I was talking to Lynda a little earlier and there is no sign Linda will be released anytime soon - she had a sleepless night full of pain. Lynda is picking Mom up and heading out with more supplies, a smiling face and some encouragement. Lynda told Mom that she would drop her at the hospital door as it's so windy here today that Mom could be blown away if she tried walking from the parking lot. If Mom shrinks any smaller, by jeez..... we'll be able to tuck her on a shelf.

Linda is looking at a long recovery period at home..... poor Linda; poor Mom.

Tuesday, January 29, 2008

Special For BJ..........

.....remembering Oscar Peterson......

Turn those speakers on, click HERE and marvel ..... at the genius of the man, the talent, the deft hands. Such a gentleman.

'Goodbye'.

Labels: , , ,

11 Months....

Remarkable..... I was curious to see when this roller coaster ride with Lynda began and so I checked the archives for the relevant post; Feb 24. That was when we sat down to iron some things out and the bottom fell out instead. Between then and when I moved into the townhouse in early July stepson #3 moved out so that he wouldn't be seen as choosing sides. Stepson #2 bought a condo apartment and moved out in May (I think). The day I moved out #3 moved right back in much to Lynda's (and my) chagrin.

Since then we've tried to help a couple of #3's friends; first Al moved into Lynda's back in September and then when another friend was at loose ends Al moved in with me at the new year and Mike took his place at Lynda's.

Where is all this explanation going? and why would you care? (....you might be asking.(?) Well... what Lynda and I are trying to do is get them all employed, responsible and independent so that the 3 of them can live here at the townhouse together. That way Lynda and I can live together at the house without anyone being reliant on us.....at long last. We might have a chance if we're left to our own devices for once.

These 3 that I'm talking about aren't kids - they range in age between 30 and 45......and it's about time they started looking after themselves.

Lynda and I continue to work on our stuff and we don't have anything written in stone or a timeline in mind but the general plan is coming together. All we need now is some co-operation.

It's amazing all that can happen in such a short span of time and still have a semblance of sanity.

Labels: , , , ,

Laying Low......

.... and trying to shake this damned cold. I think the bronchitis part of it is gone but now I'm stuck with the worst head cold I can remember. My nose runneth over...... sore ears, throat, blah, blah, blah..... (whine bag).

I had intended to come home last night but Lynda wanted my car today to get my sister Linda to the hospital. She was supposed to have a day surgery and be released late today but they had to really slice her open and will keep her a couple of days. After Lynda arrived back at the house we gallivanted (doncha just love that word?) around town for a couple of hours but I quickly ran out of steam after lunch, bailed out and came home to bed. My favourite 'too sick to do anything else' video went into the machine - 'Babe' - and I alternated between watching and snoozing; all the while sniffling.

I hadn't missed any of my commitments until last night when I chose not to attend my home group - first time I'd missed that in ages.
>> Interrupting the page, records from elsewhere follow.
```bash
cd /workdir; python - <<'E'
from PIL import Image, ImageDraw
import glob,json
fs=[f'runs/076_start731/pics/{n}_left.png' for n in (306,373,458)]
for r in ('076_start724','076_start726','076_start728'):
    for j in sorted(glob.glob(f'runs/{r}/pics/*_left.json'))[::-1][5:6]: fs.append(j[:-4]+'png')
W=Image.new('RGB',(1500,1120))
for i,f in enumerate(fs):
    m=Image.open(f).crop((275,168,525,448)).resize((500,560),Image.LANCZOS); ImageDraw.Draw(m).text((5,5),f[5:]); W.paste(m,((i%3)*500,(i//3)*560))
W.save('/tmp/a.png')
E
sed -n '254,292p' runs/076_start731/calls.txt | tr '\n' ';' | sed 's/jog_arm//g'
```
Today I called and cancelled tonights session with young 'Woody' and I'm hoping to combine a meeting tomorrow with he and his new probation officer with an outing. Just as I was heading up to bed earlier my assistant manager called to ask if I would work a day shift tomorrow and one of those long sleep over shifts Thursday. I begged off for tomorrow in order to rest but told him I'd see him Thursday a.m.
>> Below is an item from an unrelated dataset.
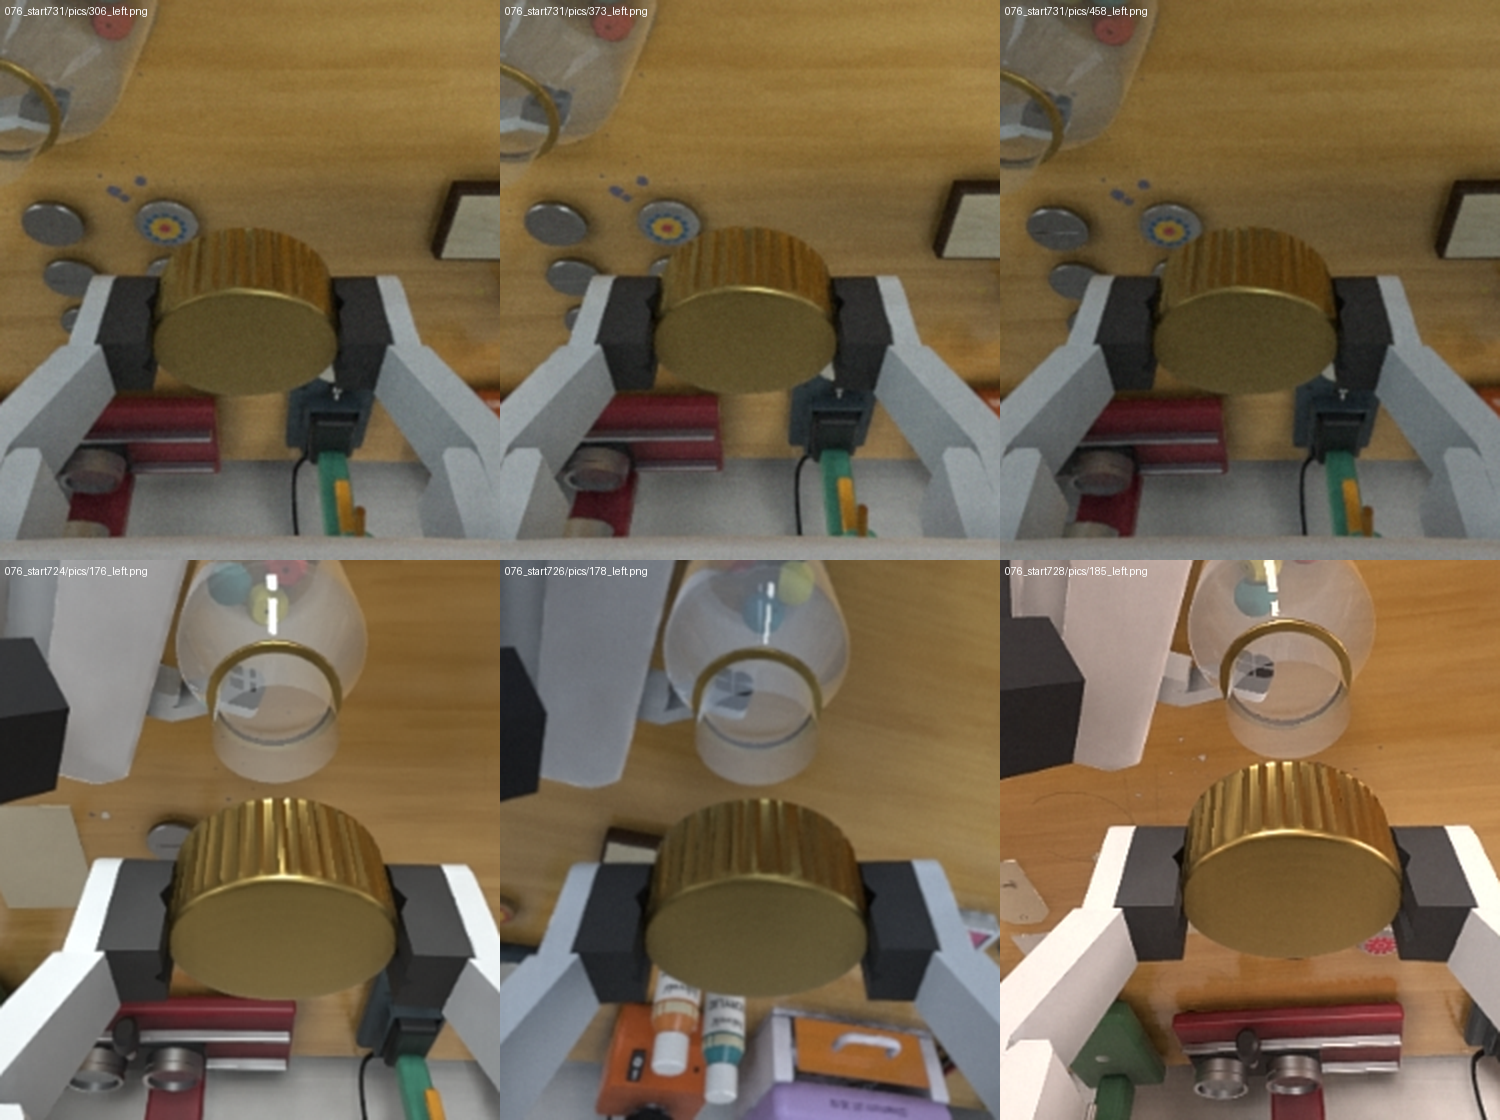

What else is taking up head space?? Well, the democratic and republican hopefuls involved in the primaries south of the border are getting a lot of talk - especially Hillary and Obama. I'm not informed enough as yet to really have a favourite but do appreciate Hillary's profile and record.

In terms of entertainment, the only new thing I have is the Eagles latest release 'Long Road Out Of Eden' and I love it - highly recommend it. I keep listening to it over and over and continue to be amazed with the intricacies of it. Beautiful........

While we were out today Lynda and I had a bunch of pictures printed to send to Sarah, Daniel and Zeph from their Xmas trip here. Along with some clothes we bought for Zeph, they'll be parcelled up and posted tomorrow. I'll have to get onto Sarah and see if she has any recent ones to send our way - which I will share, of course, as any proud Papa would.

Time for another hot cuppa, aspirin and bed. Later.....

Labels: , , ,

Monday, January 28, 2008

Still Out Here.....

.....in the blogosphere; just not too active of late.

Funny how this cold didn't seem to be bothering me as much when my life was full and frantic. It has hung on for over two weeks and my bathroom looks like a drugstore. Last week it turned into bronchitis and I was prescribed antibiotics and a couple of puffers so I've used them in conjunction with decongestants and ibuprofen for the accompanying discomforts. Since I've been relieved of my work responsibilities I've taken to giving myself a break at midday and lying down for a rest.

Work - yes, I'm still deciding whether to resign myself to going back to nightwalk or not. As Lynda so kindly reminded me over the weekend, I still have a mortgage that needs to be paid. Thanks, hon. If I'm going back to that I'll have to make a call to my boss to arrange that to be set up as it involves a co-worker getting bumped from the spot. A few minutes ago I sent off one CV and cover letter to a local mental health agency to one contact I have in hopes they can use me. There is another counselling agency and withdrawal management centre that I can apply to locally so I'll get on that task this morning.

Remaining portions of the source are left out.